Vexingly, the album isn't available for listening on Spotify or Amazon, but you can watch Miceli deliver a live performance of "Vince Guaraldi" here. The Guaraldi vibe isn't exactly obvious, but I do detect the wistful quality of "Rain, Rain Go Away" and "Great Pumpkin Waltz."

This reminded me that I'd earlier written about the 2016 John Stowell/Michael Zilber Quartet album, Basement Blues, which includes an original composition titled "Have Yourself a Vince Guaraldi Xmas." Again, an obvious nod to Vince's work is hard to detect, although (as I said then) "faint suggestions of 'Christmas Time Is Here' hover throughout." You can investigate that here.

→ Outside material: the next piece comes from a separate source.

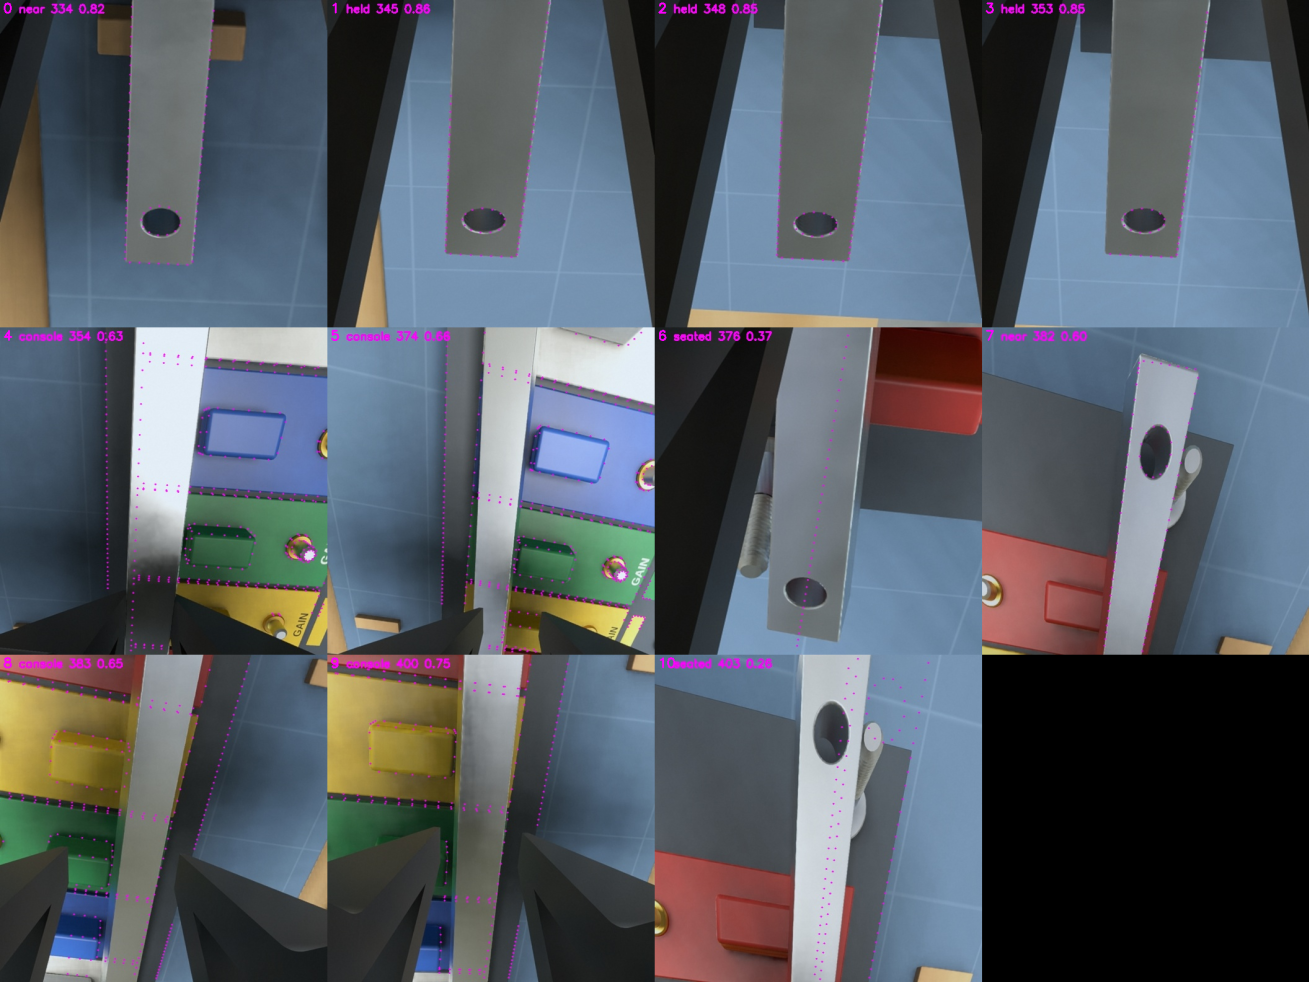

And this got me thinking...

Album tributes to Guaraldi's score for A Charlie Brown Christmas have become ubiquitous; I've most recently tabulated them here. All four of Guaraldi's original compositions from that TV special also have gotten heavy coverage, as has "Cast Your Fate to the Wind," which has become one of the most oft-covered anthems in the jazz pantheon.

But what about all of Guaraldi's other original compositions?

The Dan Dance Trio's 2003 album, Live at the PY, includes a reading of "Ginza Samba," which can be enjoyed here. Brad Myers and Michael Sharfe's 2016 album, Sanguinaria, features a tasty arrangement of "Great Pumpkin Waltz," which you'll find here. How 'Bout Now, a 1993 album by the Portland, Oregon, jazz trio Tall Jazz, features a sensational cover of "Red Baron." You'll have to take my word for that one, because the album is woefully out of print, and nowhere to be found online.

French horn player Aaron Brask led a jazz/string combo that covers a whopping 20 compositions on his 2010 album, The Guaraldi Sessions; samples are listenable here. (The instrumentation is unusual, to say the least, and the album doesn't exactly swing. But it's enjoyable nonetheless.) Northern California jazz pianist Terry Disley and his quartet cover five Guaraldi compositions, including "Treat Street" and "Peppermint Patty," on their 2011 album Brubeck Vs. Guaraldi; check his website for more information. And former Guaraldi drummer Jerry Granelli includes a cover of "Star Song" (along with "Cast Your Fate to the Wind" and "Christmas Time Is Here") on his 2020 album Plays Vince Guaraldi and Mose Allison, as I previously mentioned here.

So ... what else is Out There?

To quote the former (and dearly missed!) Los Angeles-based sci-fi radio talk show Hour 25, I'm calling on the Group Mind for some assistance, in order to compile a definitive — or at least, somewhat longer — list of Guaraldi covers. But there are some ground rules:

• Ignore "Cast Your Fate to the Wind" and the four Charlie Brown Christmas compositions ("Linus and Lucy," "Skating," "Christmas Is Coming" and "Christmas Time Is Here"). We're after the less common stuff.

• Ignore the efforts of Cal Tjader, George Winston and Davis Benoit. They're too easy.

• And while we're at it, are there any other Guaraldi tribute compositions, along the lines of the ones mentioned above by Tony Miceli and the Stowell/Zilber Quartet?

So c'mon, gang. Acknowledgement will be given, and I'll amend this blog entry — or prepare an entirely new one, if warranted — as the information rolls in.